Any recapturing of the original spirit of Trek can be done without a reboot, and a reboot is no kind of guarantee that it would recapture it.

Avatar
7 years ago

@44/Christopher: Huh? I was basically saying that it isn’t a good idea to let the vast universe Star Trek has built go, especially when there’s no need to do so. I’m not saying that Star Trek shouldn’t “seek out the new and the different”. Why would it need a reboot to do so? Besides, there has been a reboot, and the best thing it has produced was nostalgia (which, for Star Trek, is a bad thing – I agree with you about that).

@46/MaGnUs: Exactly.

ChristopherLBennett
7 years ago

@45/LV: It’s impossible to know whether an idea is interesting if you haven’t even seen it. All that proves is that you don’t have the imagination to see the possibilities. It’s the height of arrogance to assume that nobody else can imagine anything you can’t. I mean, that is literally a writer’s job.

 

@47: Jana: How is it “letting the vast universe go” to add another one? This is not a zero-sum game! The existence of the Marvel Cinematic Universe does not erase Marvel Comics. The existence of Sherlock and Elementary does not eliminate the Doyle canon.
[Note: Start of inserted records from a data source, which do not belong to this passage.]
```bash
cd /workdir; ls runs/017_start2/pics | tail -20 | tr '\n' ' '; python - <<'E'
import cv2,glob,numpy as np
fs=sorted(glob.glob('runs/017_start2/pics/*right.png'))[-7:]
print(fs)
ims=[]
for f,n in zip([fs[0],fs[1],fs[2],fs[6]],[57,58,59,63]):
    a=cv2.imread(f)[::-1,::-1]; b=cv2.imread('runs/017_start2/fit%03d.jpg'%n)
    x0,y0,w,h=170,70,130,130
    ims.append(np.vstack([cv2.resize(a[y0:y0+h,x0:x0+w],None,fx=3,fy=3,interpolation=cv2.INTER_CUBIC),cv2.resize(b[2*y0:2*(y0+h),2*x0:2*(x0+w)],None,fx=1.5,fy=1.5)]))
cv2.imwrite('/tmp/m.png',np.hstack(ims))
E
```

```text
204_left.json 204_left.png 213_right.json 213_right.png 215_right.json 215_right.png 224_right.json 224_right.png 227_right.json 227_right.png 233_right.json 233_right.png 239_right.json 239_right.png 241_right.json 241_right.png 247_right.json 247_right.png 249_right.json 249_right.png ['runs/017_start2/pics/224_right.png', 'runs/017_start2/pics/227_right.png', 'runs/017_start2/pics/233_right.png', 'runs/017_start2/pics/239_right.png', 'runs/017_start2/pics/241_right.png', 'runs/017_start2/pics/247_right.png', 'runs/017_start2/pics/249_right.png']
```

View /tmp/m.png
New interpretations expand and supplement a franchise. They enrich it and deepen it. Different continuities can coexist and draw on each other, feed across into each other. Jimmy Olsen, Perry White, Inspector Henderson, and kryptonite were created for the Superman radio show and then added to the comics. Harley Quinn, Renee Montoya, Livewire, and Batman Beyond were created for the DC Animated Universe and then added to the comics. The character of Wolverine’s clone X-23 was created for an animated series, added to the Marvel comics, and used as a central character in Logan, one of the best Marvel movies there is. Different continuities are not at war with each other. They mutually enrich each other, because they expand the range of creative possibilities.

Diversity is good. Different entities benefit each other through the interaction of their differences, rather than being threats to each other. That’s literally the core message of Star Trek!!
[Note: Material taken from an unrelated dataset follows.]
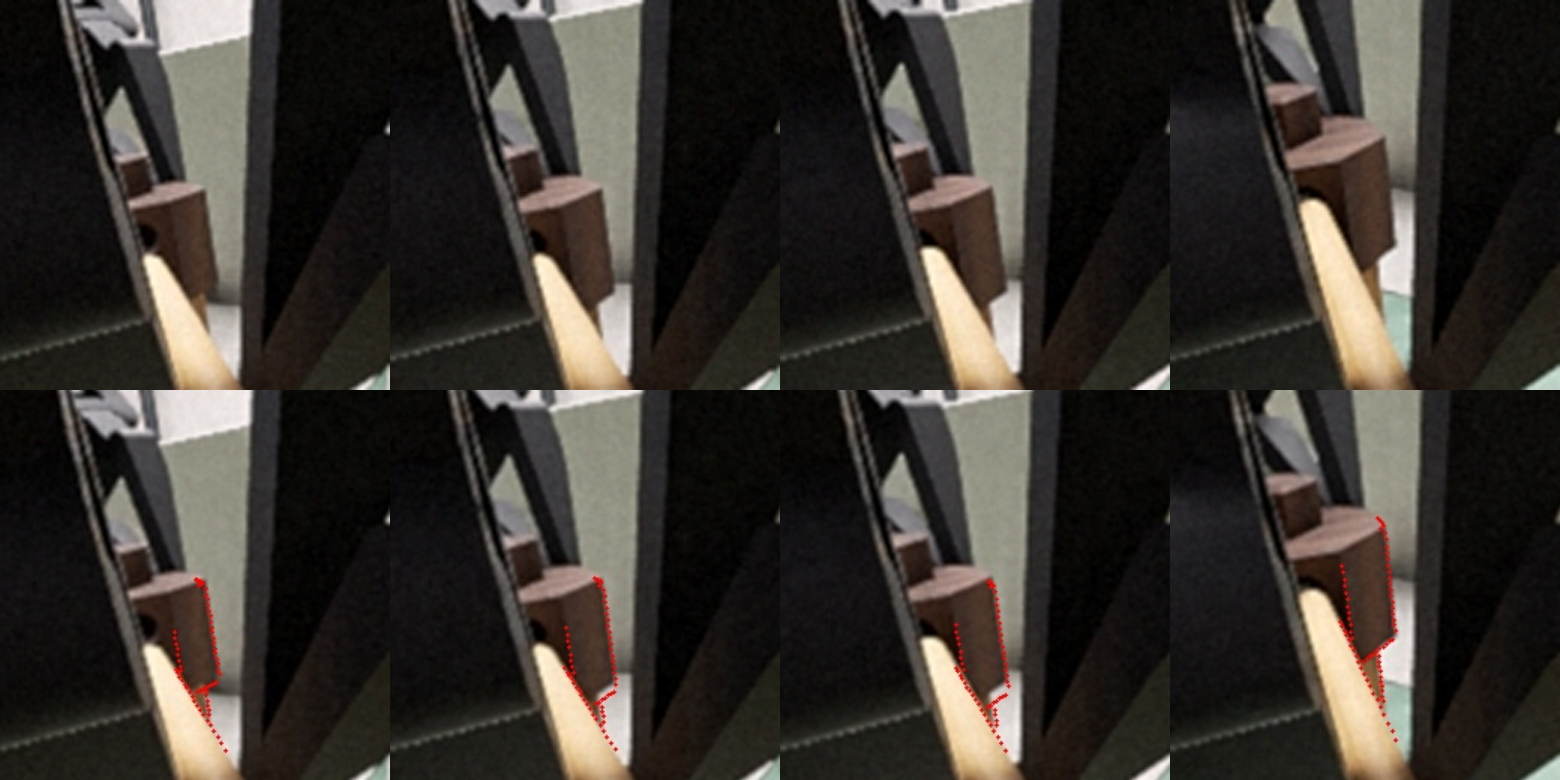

And of course, different continuities routinely build on many of the same ideas as each other. The DCAU, the Marvel Cinematic Universe, the Arrowverse, the modern Sherlock Holmes shows, they all draw on elements, characters, and storylines from the original canons and put them together in innovative ways. They distill the best elements of the vast continuities preceding them and get rid of the worst or most outdated elements. They use the old universe, but are not trapped by its baggage.

 

“Besides, there has been a reboot, and the best thing it has produced was nostalgia (which, for Star Trek, is a bad thing – I agree with you about that).”
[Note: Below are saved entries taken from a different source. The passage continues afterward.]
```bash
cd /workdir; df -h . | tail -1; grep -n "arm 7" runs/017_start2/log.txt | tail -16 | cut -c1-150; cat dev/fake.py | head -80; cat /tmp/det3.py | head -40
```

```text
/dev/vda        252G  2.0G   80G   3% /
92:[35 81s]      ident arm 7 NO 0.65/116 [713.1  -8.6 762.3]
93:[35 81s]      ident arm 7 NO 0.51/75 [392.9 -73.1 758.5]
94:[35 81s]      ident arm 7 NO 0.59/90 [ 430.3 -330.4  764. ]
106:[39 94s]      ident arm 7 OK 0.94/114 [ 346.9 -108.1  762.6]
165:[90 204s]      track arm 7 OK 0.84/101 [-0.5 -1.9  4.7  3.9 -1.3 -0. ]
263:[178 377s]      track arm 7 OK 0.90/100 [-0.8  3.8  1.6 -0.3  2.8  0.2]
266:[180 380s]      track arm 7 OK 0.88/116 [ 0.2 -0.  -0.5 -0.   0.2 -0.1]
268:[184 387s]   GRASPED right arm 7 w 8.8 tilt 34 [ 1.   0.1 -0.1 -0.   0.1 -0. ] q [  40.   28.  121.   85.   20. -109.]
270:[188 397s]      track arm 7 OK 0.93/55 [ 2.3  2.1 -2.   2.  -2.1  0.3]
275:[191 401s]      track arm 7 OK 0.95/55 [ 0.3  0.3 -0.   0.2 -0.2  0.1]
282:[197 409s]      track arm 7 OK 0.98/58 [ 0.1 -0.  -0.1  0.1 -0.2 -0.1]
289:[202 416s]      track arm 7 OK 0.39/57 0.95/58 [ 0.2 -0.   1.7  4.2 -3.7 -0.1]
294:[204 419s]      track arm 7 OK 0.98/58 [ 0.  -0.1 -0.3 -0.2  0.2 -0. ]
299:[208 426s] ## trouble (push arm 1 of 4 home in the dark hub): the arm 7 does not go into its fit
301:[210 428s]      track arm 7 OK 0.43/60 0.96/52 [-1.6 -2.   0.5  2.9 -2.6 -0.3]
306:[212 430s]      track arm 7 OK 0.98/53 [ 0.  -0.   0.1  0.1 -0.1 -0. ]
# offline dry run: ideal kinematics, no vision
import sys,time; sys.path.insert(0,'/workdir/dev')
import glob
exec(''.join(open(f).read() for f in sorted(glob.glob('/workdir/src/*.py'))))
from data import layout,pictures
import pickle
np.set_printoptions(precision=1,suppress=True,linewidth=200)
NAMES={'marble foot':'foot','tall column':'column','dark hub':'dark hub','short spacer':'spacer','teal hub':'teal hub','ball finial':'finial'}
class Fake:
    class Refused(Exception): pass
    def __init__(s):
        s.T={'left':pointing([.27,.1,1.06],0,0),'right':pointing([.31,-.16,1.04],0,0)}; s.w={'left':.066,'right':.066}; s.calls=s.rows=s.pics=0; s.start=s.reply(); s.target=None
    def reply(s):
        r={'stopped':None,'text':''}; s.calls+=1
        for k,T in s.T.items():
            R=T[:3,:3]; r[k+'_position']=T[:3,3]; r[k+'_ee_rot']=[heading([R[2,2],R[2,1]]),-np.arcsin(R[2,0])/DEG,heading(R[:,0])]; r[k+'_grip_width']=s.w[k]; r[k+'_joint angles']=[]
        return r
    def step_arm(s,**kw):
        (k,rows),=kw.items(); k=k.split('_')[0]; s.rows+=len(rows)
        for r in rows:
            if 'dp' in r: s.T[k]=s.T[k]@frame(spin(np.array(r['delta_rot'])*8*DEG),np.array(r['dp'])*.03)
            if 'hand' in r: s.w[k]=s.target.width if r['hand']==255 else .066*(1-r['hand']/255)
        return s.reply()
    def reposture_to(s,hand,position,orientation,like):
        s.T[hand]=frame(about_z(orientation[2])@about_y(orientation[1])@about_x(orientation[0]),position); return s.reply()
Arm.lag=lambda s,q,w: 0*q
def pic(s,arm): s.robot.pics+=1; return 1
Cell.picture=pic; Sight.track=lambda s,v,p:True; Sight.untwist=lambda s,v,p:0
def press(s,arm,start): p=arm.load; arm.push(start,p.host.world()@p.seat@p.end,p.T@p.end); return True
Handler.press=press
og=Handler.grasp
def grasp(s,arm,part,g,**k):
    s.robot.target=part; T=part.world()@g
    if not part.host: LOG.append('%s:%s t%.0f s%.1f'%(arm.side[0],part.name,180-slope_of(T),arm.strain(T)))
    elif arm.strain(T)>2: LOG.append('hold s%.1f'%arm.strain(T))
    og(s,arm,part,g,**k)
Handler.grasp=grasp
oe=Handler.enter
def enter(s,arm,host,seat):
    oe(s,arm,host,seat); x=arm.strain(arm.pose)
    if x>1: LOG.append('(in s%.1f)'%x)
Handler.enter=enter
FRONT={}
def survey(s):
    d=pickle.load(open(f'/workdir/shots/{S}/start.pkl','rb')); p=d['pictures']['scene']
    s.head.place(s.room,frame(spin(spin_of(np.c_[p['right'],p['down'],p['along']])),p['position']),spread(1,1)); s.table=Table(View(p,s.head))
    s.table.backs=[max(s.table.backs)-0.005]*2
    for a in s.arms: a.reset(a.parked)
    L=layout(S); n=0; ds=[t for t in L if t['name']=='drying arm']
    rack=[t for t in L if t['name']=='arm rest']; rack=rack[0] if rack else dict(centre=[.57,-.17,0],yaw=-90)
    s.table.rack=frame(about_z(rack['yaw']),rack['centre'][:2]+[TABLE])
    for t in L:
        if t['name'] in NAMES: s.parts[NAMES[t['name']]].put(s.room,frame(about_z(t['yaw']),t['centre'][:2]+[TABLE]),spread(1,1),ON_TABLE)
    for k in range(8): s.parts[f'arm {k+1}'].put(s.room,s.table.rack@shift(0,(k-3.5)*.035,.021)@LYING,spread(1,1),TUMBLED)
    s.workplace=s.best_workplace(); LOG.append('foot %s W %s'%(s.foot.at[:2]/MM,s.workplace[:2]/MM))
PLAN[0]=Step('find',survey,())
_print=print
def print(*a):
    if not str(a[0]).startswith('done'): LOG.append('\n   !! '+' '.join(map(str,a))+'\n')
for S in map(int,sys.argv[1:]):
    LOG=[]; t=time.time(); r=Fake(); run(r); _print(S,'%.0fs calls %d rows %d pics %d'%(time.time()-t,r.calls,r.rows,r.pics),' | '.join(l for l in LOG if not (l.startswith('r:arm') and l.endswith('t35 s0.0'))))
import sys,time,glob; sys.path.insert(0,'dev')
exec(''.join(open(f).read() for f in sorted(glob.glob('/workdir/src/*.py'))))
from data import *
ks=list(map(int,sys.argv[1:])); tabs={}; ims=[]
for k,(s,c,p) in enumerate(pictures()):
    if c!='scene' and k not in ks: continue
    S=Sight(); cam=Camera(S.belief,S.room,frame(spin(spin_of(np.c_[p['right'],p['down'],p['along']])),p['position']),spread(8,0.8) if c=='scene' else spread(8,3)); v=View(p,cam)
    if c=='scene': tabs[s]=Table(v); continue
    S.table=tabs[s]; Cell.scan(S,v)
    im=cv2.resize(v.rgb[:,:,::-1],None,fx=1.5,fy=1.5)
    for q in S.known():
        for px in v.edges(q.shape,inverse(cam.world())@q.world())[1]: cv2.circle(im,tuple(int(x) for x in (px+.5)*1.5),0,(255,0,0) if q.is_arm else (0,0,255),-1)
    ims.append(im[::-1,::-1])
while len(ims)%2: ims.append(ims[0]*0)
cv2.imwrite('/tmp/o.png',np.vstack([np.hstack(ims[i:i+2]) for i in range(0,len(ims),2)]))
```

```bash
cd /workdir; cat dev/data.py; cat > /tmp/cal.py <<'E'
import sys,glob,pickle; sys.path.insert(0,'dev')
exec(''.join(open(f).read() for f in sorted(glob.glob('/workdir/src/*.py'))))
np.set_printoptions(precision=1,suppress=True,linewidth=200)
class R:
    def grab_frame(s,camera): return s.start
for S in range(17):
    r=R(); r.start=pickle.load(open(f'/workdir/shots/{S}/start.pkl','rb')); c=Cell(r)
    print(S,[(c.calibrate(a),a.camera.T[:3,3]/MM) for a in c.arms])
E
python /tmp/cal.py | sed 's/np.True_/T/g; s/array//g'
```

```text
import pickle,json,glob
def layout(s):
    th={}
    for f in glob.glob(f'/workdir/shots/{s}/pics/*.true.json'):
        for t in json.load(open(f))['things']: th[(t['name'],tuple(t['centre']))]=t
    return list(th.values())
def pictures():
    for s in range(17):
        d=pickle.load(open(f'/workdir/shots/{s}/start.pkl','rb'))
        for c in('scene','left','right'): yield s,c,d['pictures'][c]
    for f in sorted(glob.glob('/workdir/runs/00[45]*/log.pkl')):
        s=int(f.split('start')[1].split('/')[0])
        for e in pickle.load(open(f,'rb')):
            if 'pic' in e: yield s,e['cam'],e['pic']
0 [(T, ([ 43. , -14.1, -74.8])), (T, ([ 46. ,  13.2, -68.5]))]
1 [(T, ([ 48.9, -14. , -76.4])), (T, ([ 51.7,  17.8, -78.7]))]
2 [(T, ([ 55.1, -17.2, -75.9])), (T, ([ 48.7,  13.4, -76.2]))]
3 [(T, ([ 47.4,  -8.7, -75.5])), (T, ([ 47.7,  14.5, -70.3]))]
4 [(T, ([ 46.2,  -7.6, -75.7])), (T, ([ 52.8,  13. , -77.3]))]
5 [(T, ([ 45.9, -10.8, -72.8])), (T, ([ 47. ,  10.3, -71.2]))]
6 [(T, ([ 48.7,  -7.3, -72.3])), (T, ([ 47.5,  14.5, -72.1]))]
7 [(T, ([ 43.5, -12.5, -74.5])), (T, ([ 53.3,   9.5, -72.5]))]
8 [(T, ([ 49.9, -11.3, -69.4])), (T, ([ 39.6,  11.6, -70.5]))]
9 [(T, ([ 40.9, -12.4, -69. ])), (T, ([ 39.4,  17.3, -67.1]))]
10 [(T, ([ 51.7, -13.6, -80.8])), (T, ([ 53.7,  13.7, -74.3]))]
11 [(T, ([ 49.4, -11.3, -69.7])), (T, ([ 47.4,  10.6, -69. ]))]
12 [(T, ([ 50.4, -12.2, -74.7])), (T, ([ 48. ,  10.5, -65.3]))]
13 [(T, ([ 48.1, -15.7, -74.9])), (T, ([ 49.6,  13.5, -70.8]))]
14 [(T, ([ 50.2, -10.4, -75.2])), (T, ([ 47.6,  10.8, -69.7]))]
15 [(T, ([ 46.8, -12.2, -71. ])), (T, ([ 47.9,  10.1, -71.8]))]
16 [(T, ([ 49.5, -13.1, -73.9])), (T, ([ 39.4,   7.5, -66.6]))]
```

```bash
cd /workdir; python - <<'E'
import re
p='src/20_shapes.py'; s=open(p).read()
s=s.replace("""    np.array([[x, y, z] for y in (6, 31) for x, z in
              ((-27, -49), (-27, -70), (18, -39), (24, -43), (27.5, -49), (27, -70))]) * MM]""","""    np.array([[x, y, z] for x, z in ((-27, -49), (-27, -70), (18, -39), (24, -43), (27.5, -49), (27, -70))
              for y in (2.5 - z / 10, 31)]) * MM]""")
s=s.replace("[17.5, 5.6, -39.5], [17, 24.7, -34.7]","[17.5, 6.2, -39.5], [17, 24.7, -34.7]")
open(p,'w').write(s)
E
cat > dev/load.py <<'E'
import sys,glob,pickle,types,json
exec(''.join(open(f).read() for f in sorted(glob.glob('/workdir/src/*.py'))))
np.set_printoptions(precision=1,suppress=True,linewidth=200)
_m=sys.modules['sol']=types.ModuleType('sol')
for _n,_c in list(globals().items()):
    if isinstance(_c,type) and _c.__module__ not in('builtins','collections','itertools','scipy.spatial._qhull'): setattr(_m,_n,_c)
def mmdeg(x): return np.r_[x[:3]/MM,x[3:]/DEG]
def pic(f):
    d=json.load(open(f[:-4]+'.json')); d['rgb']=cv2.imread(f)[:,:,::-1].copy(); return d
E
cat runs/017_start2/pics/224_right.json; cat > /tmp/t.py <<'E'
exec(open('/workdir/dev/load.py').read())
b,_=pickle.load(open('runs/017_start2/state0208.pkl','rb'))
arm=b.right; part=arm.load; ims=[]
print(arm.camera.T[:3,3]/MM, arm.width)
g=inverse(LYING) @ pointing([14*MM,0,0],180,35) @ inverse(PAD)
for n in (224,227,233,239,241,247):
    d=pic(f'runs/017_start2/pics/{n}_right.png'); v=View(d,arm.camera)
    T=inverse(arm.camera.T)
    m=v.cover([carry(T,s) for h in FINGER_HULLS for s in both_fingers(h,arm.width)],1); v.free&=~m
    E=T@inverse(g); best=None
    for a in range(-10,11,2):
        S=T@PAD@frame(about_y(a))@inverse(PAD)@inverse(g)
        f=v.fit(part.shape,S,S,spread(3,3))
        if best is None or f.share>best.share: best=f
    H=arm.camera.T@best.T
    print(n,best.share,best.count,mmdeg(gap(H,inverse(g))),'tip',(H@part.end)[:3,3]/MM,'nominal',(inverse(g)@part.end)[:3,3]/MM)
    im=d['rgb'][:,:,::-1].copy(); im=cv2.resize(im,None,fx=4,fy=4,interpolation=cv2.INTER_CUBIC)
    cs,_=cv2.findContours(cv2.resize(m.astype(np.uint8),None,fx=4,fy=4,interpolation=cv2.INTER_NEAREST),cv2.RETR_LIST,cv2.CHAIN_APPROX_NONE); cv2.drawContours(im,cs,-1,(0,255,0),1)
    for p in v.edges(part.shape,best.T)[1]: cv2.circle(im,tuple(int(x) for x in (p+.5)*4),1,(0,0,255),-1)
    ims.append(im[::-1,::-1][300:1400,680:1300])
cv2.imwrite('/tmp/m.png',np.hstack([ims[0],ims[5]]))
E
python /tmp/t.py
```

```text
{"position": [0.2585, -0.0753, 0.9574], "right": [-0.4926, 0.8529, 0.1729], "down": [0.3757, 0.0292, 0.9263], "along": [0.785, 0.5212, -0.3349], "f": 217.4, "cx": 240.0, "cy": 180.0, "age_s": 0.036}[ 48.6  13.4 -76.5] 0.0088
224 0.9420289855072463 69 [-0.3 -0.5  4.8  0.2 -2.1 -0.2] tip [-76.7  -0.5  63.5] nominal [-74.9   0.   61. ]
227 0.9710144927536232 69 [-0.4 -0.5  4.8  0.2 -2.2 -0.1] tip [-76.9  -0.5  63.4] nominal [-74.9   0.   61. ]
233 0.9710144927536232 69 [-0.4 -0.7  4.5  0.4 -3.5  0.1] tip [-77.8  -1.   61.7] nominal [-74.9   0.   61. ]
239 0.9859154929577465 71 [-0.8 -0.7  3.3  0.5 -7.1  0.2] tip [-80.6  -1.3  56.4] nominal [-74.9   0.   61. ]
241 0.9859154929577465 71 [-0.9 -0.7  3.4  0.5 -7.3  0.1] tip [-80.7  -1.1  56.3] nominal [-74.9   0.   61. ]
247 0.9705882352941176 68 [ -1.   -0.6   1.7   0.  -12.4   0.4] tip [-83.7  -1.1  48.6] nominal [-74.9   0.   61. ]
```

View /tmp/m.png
The Kelvin timeline is not truly a reboot. It portrays itself as an alternate timeline branching off from the same origins, so it’s limited to being a variation on the same established history and characters. I wish Kelvin had been a real reboot, because then it would be capable of vastly more innovation.

Avatar
7 years ago

@48/Christopher: I guess it comes down to this: When I like a story, or a place or a person in a story, I like to imagine that they’re real. This becomes much harder when there are multiple versions of that story, place or person. Sherlock Holmes is easy – the Doyle characters are real, the filmed versions are not. (Especially Irene Adler, but that’s a whole different rant.) I wrote in comment #43 that I’m uninterested in superhero stories. There are many reasons for this, but one of them is that the publishers and writers have created so many versions of the characters that they stopped feeling real to me. At that point, I have stopped caring. I don’t have that kind of mind.

Avatar
LordVorless
7 years ago

48, it’s only impossible if you think a person can’t learn from experience, recognize their tastes, and decide their preferences.   And many writers are quite arrogant in assuming that their imaginations will produce delectable results, and if that doesn’t happen, it’s somehow the reader’s fault.   That’s why they often need editors to yank them back to reality.  It’s literally their job.

Really, for all the complaints about judging a book by its cover, I notice they’re quite intent on advertising on the damn covers, so I’m going to take them at their word.